Clearly the two have much in common; in fact, the rules describing the logical connectors in both are almost identical (e.g., a realizer of $\varphi\Rightarrow\psi$ is a program taking a realizer of $\varphi$ and returning a realizer of $\psi$, whereas the type corresponding to $\varphi\Rightarrow\psi$ under the C-H correspondence is the type of functions taking the type associated to $\varphi$ as input and returning the type associated to $\psi$ as output).

Now much of this similarity is simply due to the fact that both are ways to make precise the (informal) Brouwer-Heyting-Kolmogorov interpretation of intuitionistic logic. So maybe the similarity is just due to the connectors themselves.

Certainly there are important differences. “Programs” in the C-H correspondence are written in a strongly normalizable, so, not Turing-complete, language, so by construction they cannot loop (indeed, “looping” would permit paradoxical proofs since any type is inhabited as soon as we have something like the $Y$ combinator), whereas “programs” in realizability are arbitrary Turing machines which just so happen not to loop in the cases we call them on [see also addendum below]. Also, the C-H correspondence appears to be a mostly formal observation about interpreting Cartesian closed categories with certain adjoints, whereas realizability seems to have deeper mathematical content.

It's also terribly hard to know exactly what to compare, because both the C-H correspondence and realizability have a gadzillion flavors, variants and reformulations, and I don't know where to start looking.

Still, I can't escape the feeling that there's more to be said than “they look similar because they both follow the B-H-K interpretation of connectives”. For example, it seems to me that by reformulating Kleene realizability with terms of the untyped $\lambda$-calculus (with natural numbers as atoms) and then taking a model of the latter where each term is modelled as the set of terms of that type (“K-models” or something, I'm not sure what the right terminology is), realizability is brought even closer to the C-H correspondence.

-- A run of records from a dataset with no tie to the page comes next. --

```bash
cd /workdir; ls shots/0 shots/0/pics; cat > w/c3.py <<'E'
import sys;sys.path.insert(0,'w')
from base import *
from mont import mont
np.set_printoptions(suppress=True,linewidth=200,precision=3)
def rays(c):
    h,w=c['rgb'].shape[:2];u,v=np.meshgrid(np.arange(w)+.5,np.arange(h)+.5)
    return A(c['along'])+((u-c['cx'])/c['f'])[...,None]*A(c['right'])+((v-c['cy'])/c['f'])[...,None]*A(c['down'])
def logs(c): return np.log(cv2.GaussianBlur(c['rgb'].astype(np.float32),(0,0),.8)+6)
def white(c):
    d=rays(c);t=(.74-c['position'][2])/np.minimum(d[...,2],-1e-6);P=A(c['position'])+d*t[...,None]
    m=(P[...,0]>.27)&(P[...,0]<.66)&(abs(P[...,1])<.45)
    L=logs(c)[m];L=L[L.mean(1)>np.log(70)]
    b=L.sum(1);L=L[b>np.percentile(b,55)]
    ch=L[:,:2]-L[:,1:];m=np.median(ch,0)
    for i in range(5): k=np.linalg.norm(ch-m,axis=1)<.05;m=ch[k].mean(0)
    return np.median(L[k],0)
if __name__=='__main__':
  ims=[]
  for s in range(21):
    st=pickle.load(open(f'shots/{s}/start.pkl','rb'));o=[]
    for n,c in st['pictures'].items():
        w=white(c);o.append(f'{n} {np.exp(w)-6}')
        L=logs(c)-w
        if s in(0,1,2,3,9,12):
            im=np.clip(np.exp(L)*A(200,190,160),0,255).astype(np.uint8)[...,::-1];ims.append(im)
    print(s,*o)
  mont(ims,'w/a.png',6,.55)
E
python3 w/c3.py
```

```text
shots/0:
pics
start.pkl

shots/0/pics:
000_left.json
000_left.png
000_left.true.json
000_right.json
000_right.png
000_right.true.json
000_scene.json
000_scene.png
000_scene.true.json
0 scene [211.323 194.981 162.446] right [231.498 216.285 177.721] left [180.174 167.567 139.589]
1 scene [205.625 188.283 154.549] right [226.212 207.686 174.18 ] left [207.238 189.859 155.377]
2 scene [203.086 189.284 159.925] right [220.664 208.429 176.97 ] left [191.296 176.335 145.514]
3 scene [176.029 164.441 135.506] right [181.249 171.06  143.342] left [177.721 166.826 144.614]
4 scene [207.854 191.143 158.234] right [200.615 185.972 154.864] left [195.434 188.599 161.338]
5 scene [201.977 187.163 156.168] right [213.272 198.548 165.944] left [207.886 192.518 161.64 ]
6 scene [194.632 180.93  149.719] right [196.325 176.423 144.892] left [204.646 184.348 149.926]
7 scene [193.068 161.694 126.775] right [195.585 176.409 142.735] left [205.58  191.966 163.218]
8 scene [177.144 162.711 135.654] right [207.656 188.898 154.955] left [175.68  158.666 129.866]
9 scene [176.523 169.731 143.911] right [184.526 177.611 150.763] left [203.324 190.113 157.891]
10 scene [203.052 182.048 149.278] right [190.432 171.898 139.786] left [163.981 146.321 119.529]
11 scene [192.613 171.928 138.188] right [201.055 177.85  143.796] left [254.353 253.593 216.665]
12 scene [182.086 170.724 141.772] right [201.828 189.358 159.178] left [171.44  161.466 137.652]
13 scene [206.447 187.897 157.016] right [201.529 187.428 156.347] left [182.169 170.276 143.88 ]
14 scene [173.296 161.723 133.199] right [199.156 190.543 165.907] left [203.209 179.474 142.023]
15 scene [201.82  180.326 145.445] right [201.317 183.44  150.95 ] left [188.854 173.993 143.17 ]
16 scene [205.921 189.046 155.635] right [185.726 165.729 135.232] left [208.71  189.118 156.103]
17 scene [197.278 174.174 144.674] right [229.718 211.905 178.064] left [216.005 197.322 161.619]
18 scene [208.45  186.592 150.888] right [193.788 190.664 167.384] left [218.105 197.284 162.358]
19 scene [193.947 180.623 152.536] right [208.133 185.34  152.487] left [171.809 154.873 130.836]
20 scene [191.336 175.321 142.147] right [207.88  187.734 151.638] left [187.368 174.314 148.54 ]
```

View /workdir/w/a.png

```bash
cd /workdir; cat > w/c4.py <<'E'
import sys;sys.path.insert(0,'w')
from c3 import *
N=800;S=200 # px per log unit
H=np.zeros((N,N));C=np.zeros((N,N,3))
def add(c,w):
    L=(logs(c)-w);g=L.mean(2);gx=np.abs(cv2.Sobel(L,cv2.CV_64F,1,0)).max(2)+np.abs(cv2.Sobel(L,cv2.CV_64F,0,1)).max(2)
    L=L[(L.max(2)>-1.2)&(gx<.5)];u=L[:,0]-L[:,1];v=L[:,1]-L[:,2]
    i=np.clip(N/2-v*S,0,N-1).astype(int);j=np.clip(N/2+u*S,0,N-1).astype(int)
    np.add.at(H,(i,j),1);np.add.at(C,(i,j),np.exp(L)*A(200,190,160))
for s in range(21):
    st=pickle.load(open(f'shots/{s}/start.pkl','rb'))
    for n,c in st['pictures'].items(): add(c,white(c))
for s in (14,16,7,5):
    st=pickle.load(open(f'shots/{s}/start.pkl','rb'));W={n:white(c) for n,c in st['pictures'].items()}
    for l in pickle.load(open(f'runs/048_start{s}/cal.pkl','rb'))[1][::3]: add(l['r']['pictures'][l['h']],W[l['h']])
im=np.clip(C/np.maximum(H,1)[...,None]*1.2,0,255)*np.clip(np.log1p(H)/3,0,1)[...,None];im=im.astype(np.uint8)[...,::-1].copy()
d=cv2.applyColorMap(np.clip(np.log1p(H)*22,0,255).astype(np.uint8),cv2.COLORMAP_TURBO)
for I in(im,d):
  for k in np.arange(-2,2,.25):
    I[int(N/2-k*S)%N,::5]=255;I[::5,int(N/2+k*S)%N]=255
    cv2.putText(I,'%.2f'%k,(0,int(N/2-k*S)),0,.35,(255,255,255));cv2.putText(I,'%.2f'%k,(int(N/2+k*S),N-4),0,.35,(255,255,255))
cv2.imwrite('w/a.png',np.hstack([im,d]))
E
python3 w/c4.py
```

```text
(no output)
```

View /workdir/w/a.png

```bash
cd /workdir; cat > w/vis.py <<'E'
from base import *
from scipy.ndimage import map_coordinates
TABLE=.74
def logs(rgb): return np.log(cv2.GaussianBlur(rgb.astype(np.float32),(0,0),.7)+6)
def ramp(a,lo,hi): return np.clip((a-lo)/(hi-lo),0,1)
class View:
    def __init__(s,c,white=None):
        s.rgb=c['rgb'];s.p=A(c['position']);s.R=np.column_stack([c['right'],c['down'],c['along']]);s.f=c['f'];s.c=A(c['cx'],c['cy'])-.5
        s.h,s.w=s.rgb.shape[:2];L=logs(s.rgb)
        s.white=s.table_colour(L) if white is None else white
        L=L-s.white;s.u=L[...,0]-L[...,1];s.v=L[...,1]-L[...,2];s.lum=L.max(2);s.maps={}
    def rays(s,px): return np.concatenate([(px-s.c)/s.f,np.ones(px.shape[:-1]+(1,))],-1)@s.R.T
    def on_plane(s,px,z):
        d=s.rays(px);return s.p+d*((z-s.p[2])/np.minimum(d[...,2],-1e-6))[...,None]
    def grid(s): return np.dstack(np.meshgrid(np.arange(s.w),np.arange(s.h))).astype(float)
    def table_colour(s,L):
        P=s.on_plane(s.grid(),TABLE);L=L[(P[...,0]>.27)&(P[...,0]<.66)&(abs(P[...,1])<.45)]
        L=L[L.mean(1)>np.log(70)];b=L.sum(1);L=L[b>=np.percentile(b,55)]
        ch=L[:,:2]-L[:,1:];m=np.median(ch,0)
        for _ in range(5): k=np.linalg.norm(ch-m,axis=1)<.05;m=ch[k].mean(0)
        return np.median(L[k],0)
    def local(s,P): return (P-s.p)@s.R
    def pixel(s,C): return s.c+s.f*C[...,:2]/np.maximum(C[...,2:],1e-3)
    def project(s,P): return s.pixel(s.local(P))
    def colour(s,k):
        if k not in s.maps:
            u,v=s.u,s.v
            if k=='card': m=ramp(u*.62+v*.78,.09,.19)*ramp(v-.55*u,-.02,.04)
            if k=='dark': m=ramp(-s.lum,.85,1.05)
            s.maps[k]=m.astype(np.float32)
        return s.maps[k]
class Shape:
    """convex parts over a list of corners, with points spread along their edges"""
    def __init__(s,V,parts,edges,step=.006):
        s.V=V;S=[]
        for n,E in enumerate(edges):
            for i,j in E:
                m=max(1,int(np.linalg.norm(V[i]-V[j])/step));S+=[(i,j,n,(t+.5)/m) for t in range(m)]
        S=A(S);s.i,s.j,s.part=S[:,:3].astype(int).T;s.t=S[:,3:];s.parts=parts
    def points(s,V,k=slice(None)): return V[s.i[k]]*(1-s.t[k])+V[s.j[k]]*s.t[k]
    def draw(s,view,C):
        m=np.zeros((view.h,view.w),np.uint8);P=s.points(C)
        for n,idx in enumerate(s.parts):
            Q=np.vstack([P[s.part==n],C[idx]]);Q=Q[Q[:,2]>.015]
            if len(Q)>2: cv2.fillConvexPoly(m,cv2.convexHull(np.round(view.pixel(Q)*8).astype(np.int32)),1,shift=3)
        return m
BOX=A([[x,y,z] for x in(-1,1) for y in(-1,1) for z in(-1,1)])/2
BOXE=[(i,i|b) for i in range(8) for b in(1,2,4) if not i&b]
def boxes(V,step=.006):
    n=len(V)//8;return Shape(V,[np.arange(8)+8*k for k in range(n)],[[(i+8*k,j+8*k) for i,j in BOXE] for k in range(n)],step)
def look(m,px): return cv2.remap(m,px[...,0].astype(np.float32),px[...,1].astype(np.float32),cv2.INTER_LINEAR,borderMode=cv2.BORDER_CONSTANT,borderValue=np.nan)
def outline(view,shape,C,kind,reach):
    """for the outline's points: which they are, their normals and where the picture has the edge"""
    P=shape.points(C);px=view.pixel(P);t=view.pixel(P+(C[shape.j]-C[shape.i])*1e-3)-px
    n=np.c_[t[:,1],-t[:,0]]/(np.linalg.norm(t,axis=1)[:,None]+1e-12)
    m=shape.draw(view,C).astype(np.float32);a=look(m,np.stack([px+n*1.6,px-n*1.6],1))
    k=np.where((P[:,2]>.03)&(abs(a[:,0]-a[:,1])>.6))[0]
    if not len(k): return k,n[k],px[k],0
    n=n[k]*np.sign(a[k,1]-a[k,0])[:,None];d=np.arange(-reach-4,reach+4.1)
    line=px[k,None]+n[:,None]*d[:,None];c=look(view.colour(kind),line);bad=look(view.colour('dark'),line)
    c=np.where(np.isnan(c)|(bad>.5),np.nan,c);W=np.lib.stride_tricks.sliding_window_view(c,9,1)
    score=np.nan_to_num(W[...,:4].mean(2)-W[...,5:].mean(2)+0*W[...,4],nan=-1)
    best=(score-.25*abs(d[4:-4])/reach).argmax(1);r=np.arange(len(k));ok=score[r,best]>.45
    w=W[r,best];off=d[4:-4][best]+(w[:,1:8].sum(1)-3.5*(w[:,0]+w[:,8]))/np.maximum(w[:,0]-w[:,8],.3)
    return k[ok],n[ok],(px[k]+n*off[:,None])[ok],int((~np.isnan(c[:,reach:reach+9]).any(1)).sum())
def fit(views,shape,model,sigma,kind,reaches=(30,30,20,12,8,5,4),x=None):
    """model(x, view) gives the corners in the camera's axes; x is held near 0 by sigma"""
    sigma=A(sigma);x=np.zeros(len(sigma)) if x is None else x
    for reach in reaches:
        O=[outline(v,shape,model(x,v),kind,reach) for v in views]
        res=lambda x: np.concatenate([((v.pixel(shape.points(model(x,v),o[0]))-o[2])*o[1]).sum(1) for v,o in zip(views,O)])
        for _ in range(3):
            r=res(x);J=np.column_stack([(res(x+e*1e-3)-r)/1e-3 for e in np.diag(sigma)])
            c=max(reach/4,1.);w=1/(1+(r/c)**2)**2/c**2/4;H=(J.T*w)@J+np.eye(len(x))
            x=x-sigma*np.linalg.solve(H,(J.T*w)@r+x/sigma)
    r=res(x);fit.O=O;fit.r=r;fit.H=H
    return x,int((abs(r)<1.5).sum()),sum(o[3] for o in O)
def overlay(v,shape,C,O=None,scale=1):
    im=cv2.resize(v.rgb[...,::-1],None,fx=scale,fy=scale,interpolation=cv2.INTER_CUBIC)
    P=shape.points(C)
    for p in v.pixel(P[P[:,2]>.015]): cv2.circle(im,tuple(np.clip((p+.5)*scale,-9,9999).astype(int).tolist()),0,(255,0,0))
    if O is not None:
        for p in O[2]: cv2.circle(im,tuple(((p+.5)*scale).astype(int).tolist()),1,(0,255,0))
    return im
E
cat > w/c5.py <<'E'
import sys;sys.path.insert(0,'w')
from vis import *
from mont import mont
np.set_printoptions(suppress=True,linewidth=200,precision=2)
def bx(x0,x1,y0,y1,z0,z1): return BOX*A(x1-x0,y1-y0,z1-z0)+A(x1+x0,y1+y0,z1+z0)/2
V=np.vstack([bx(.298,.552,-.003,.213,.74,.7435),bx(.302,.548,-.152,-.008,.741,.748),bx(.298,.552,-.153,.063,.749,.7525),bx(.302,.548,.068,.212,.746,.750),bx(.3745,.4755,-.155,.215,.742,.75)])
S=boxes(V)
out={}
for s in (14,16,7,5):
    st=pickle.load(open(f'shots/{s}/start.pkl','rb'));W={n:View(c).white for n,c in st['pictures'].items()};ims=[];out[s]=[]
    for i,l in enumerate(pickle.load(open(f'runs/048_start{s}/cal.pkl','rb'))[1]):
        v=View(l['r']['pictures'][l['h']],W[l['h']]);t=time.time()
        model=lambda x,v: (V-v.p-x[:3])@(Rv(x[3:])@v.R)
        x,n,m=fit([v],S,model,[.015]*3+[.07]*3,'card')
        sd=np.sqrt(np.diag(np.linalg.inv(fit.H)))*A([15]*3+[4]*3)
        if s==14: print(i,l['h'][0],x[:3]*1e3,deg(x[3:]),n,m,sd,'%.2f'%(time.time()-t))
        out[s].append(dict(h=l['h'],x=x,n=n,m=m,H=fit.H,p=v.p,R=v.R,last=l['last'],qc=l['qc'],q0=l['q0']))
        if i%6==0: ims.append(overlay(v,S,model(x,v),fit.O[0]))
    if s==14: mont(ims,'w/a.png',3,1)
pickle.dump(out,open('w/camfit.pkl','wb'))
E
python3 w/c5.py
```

So, question: do the Curry-Howard correspondence and realizability have more to do with each other than simply following the B-H-K correspondence? Do they admit, for example, a common generalization? Or a common framework in which we could define both? (Side question: is the above above a fair summary of the situation?)

Please treat this as a soft question: I know various flavors of the Curry-Howard correspondence and of realizability, and I'm trying to “connect the dots” (and feel less confused about the relation between the two): any remarks that might help me do that is welcome.


Addendum (2023-12-06): I just remembered something worth mentioning in relation to this question as it is an important difference between realizability and Curry-Howard: there are propositional formulas that are uniformly realizable but not intuitionistically provable: so there is a program that realizes them (for all values of the propositional variables), but there is no program in the simply typed $\lambda$-calculus having the type that corresponds to the formula under the Curry-Howard isomorphism. An example of such a formula (due to G. S. Tseitin [= Г. С. Цейтин]) is the formula $$\begin{aligned} &\big(\neg (A \land B) \land (\neg A \Rightarrow (C \lor D)) \land (\neg B \Rightarrow (C \lor D))\big)\\ \mathrel{\Rightarrow} &\big((\neg A \Rightarrow C)\lor(\neg B \Rightarrow C)\lor(\neg A \Rightarrow D)\lor(\neg B \Rightarrow D)\big) \end{aligned}$$ discussed here (for more examples, see V. Plisko, “A Survey of Propositional Realizability Logic”, Bull. Symbolic Logiv, 15 (2009), 1–42, esp. around §6). The answer by Arno to the aforementioned MO question explains quite well what is going on here: Markov's principle (i.e., running two programs in parallel under the promise that one of them will halt), suitably used, gives us a way to realize a disjunction as the right-hand side of the implication above, but this kind of trick will not work to provide a term of the corresponding type. So maybe this suggests a negative to my question: “realizability differs essentially from the Curry-Howard isomorphism in that realizability lets you use techniques such as Markov's principle to prove that programs terminate, which typiing does not permit.”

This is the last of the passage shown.